Life has all these forks in the road, and you might head this way or that, but hopefully we all get those points where we realize “Oh, good. I’m here. Thank God I made the choices that brought me here.”

The twist on this idea at the end of How I Met Your Mother went another rotation further: You might think you are heading toward point A or point B, only to have that “I’m here” moment at point Z. And you might even convince yourself that point Z is the entire point of the story. But then, you might end up back at point A after all. Life is exciting that way.

The fact that Ted went all the way to point Z, the mother, Tracy, and then was surprised to find himself back at his point A, Robin, fits very well into that big Truth that HIMYM was telling us the whole time. I can get behind it. Ted danced his way around Robin on his way to Tracy, and they both loomed large in his life. There’s nothing wrong with having more than one great love in a story. The point I think the writers were trying to make was that you can want something desperately and it still might not happen. And you can find something else that you fully embrace and love that fate for all it has to offer. And life can still surprise you even after that, and you’ll look back and realize “Hey, I actually was heading here all along.” That’s actually a beautiful ending.

My problem isn’t with where HIMYM ended, it’s with how it was executed. Because the writers were the ones who created the dilemma that forced Ted to give up on Robin and move down that path toward Tracy. They wanted different things, and ultimately neither could give the other what they wanted without giving up what they wanted. The show spent years on this impasse. The characters have to live with the consequences of those decisions. But then, in literally the last five minutes, the writers remove all the barriers and everyone gets everything they want. Yay?

Doing this so quickly actually has the effect of turning Tracy, who had just finally been realized as a character and given a name in that episode, into vehicle to give the writers the ending they wanted—one where Ted gets the family he wants, Robin gets the career she wants, and they get each other too. Tracy is reduced to a surrogate, an easily removed barrier—which weakens her as a part of the series*. Instead of it feeling like part of the Truth, it just feels like writers decided it should end that way, so it did, regardless of the rest of the story we’ve been watching.

Now, let’s talk about the Twilight series, because I think Breaking Dawn, while not a bastion of great literature, is a fantastic example of an author undoing the story she was telling.
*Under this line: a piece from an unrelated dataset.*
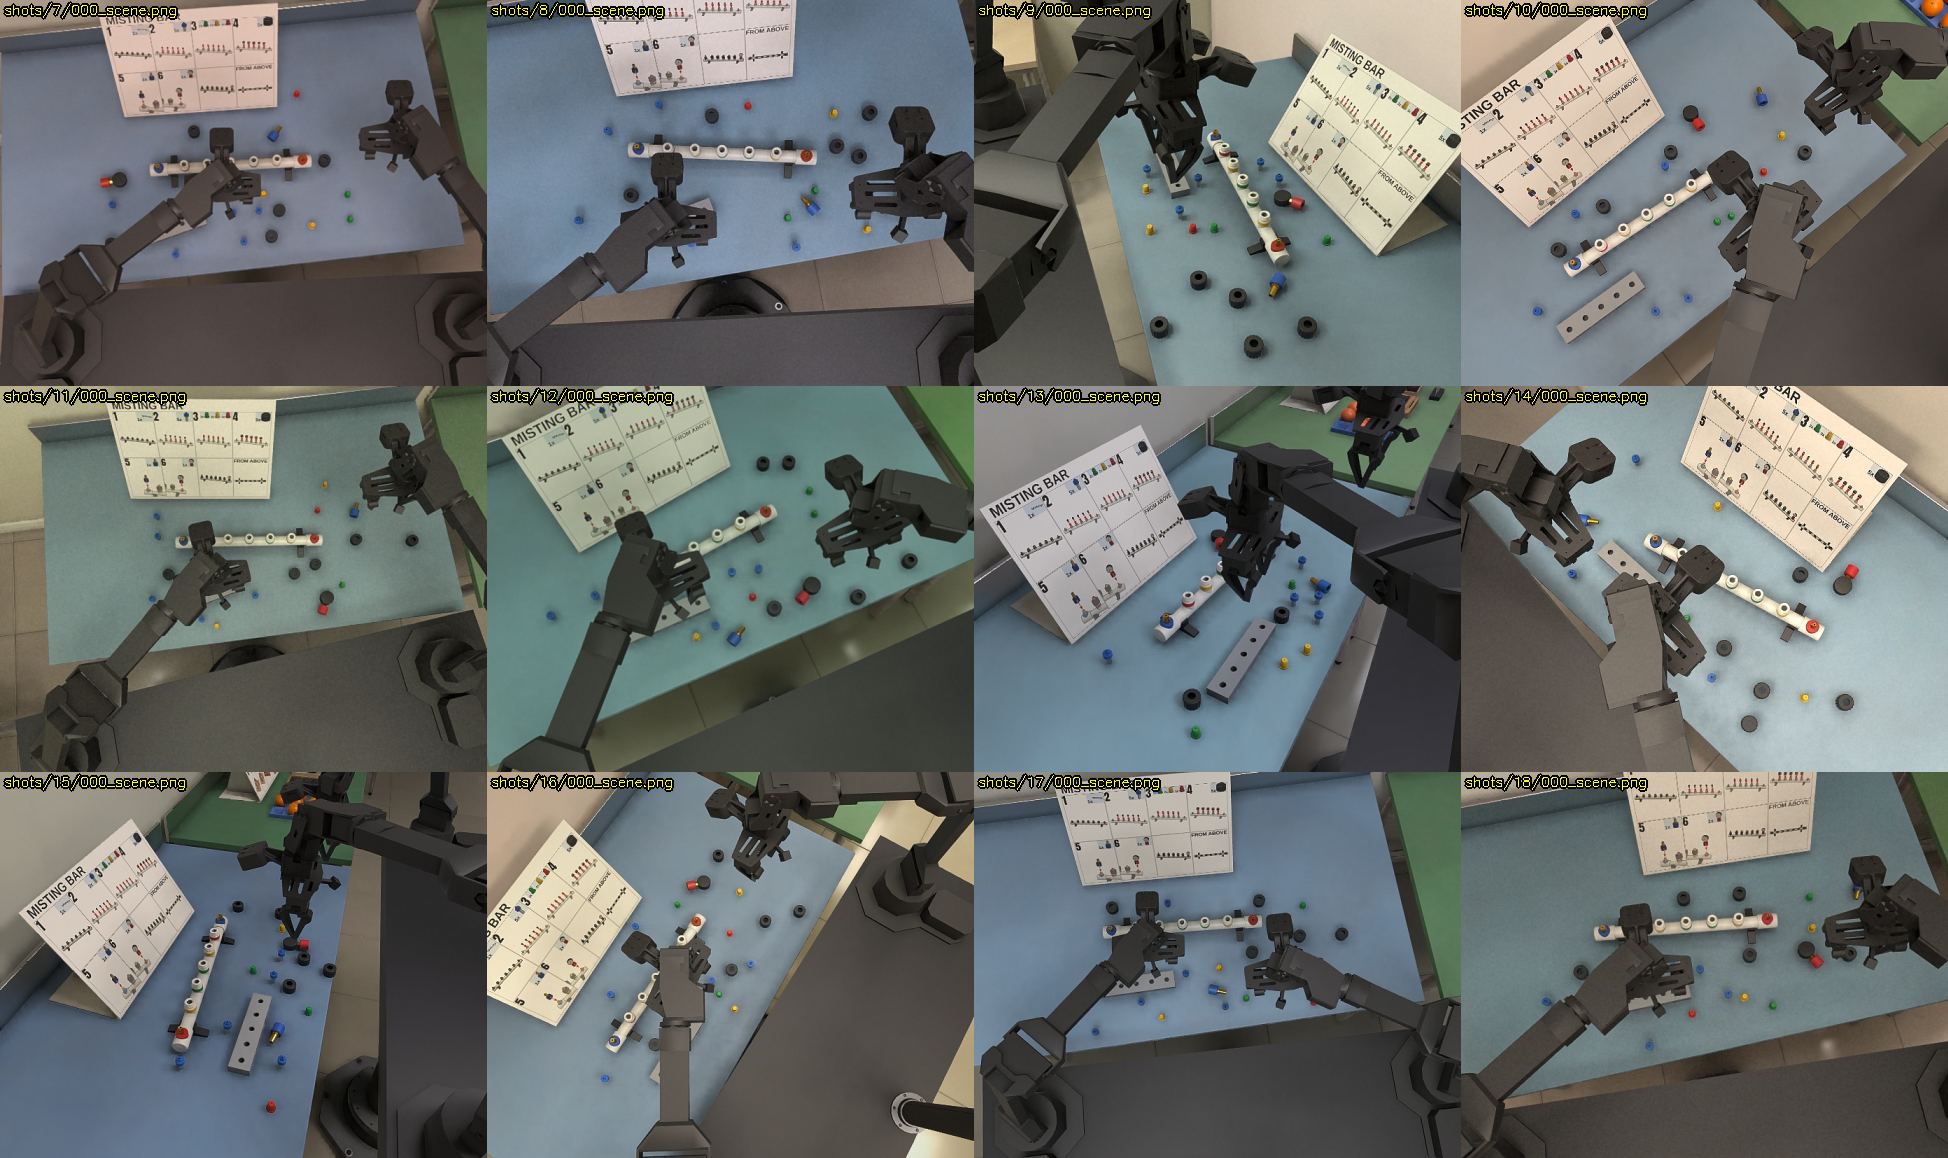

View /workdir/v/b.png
The Twilight series is centered on the premise that in order to be with the “man” she loves, Bella has to give up her humanity—her parents, her friends, her ability to have children, her self-control, her mortality, her ability to grow and change. It’s presented as such a huge thing to give up that no one actually wants this for her, including Edward, the vampire she’s in love with. But she decides that being with him is worth it and makes that sacrifice.

Then, way too conveniently, all those things she was giving up? She doesn’t have to give them up after all! Her dad can still come around, her best friend stays her best friend (and miraculously has his broken heart healed by magical instalove). Instead of being overcome by bloodlust, she has unheard of levels of self-control. And, best of all, vampires can have babies now! No one grows old or suffers or dies or has to live with the consequences of their actions. All those heart-wrenching decisions that consumed hundreds of pages in the first three books? Completely pointless in the end.

In both How I Met Your Mother and Twilight, the “happy” ending is disappointing because it feels undeserved. It feels like the writer is in control, not the story. Instead of living with the decisions and sacrifices made, the characters live in a universe where the consequences and barriers have been removed. It doesn’t feel like fate, it feels like the writer interfered in the story being told. Like they meddled. It doesn’t feel like the Truth.

Many writers have heard that phrase “Kill your darlings.” And it usually means to kill the phrases and words that feel oh-so-clever to you, because they probably aren’t, and sometimes they just don’t work. But it applies to your characters too—don’t sacrifice your story to make your characters happy.

When I was in grad school, one of my professors, Pete Fromm, told us a story about finishing the novel he’d been working on. He finished writing and went into the kitchen and sadly told one of his kids that he’d just killed off one of his main characters and it was a bit of a surprise, even to him. And his kid was upset (much like us students, he’d probably heard bits of this novel read over the years as his dad wrote it), and said “Well, go back and fix it.” And Pete told him “I can’t. She dies. That’s the story.”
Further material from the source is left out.